Three variables cause wildfires to spread — fuel, oxygen and heat, what author Deandra K. Lee calls the “fuel triangle.” Her book Living With Fire: Understanding, Preventing, and Recovering From Wildfires offers tips for preparing your home.

Wildfires often ignite out of sight, usually on hillsides in remote areas with little or no supervision. Arup Laboratories, an engineering consultancy firm in Los Angeles, developed a platform that uses satellite imagery, GPS coordinates, and proprietary methods to calculate risk to property from floods, wind, and fire. It helps real estate companies determine property value.

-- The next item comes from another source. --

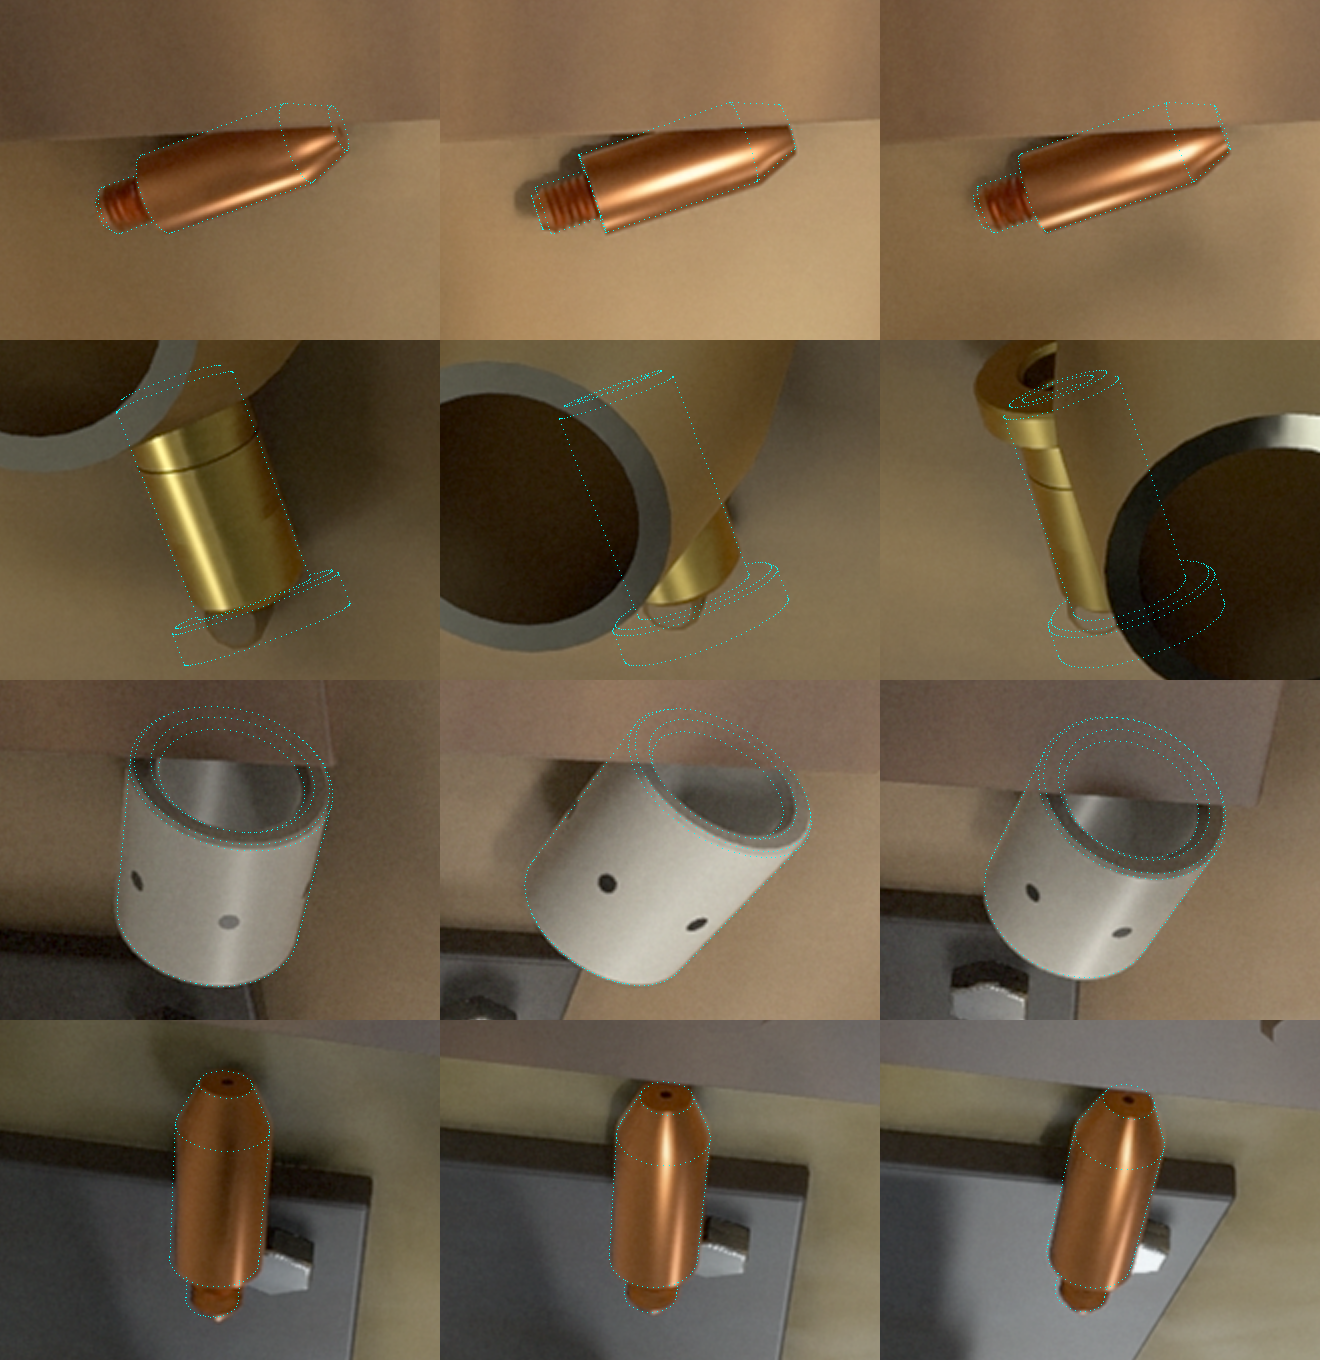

Fire crews set up a fire line — a clear path that resembles a hiking trail — to remove combustible woody material down to the mineral soil, which can no longer burn or smolder. These lines typically begin at a secure anchor point, such as a road, lake, stream, rock outcropping, or another existing fire line.

A fire break or double track is a gap in vegetation or other combustible material that slows or stops the progress of a wildfire. These may occur naturally — a river, lake, or canyon — where there is an absence of vegetation, or “fuel.”

A smoke jumper is a wildland firefighter specially trained in preventing remote fires from going mainstream. They parachute into the woods, till the soil with Pulaski shovels, and isolate the flames. Only about 400 are certified in the United States.

Embers can smolder deep underground or within debris for months or even years. These “zombie” fires can persist undetected and reignite when conditions dry.  A recent Financial Times report highlights how smoldering peat fires in Canada’s boreal region “survive the winter” underneath snow and re-emerge in spring.

California offers basic fire insurance, called the FAIR  Plan. As of Feb. 19, according to its website, cfpnet.com, 45 percent of wildfire claims have been reported as total losses, 45 percent as partial losses, and 10 percent as “fair rental value,” which covers lost rental income due to a covered peril like fire. So far, the FAIR  Plan has paid more than $1.2 billion to policyholders, including advance payments, to cover claims related to the Palisades and Eaton fires in January.

Better to Have It and Not Need It

Smart ways to prepare for wildfire evacuations — just in case
 

The authorities are at the door. They’re in a hurry and very sorry, but you have to evacuate your home. Your phone is shrieking, telling you to get moving. This is not a drill.

Jeri Vogelsang, former president of the Palm Springs Historical Society, recalls being evacuated several times when she lived in Snow Creek, the isolated neighborhood by Windy Point north of Palm Springs. “One time in 2020, we didn’t evacuate but wish we had. [The Snow Fire] was started by our house when a Desert Water Agency truck’s engine caught on fire. It lasted a week.”

In neighboring Idyllwild and Mountain Center, the Cranston Fire, an act of arson on July 25, 2018, forced 7,002 people from the hills until it was contained on Aug. 10.)

What happens when you receive an evac order?

First, you realize you’re behind the eight ball. You’ve ignored warnings and neglected to prepare “go-bags,” which should contain some semblance of clothes, water, passport or driver’s license, proof of insurance, first-aid kits, medications, cash, chargers, pet food, something worth its weight in gold, and a jar or two of peanut butter.

Maybe you haven’t planned with your family on where you will meet up during an emergency — or made a list of all family members’ phone numbers and blood types as a separate file on your iPhone. You may have forgotten to introduce yourself to your neighbors, who might need your help — or vice versa.

Hose down the stuff around your own house. Turn off the air conditioning, but keep the lights on so firefighters can see your home through the smoke. Move stuff to the middle of the rooms, and maybe even buy a small fireproof safe for those crucial papers or keepsakes you can’t carry.

Our collective safety depends on all of us being prepared for catastrophe, so we don’t become burdens on one another. It’s about being self-reliant and ready to help each other should the time come.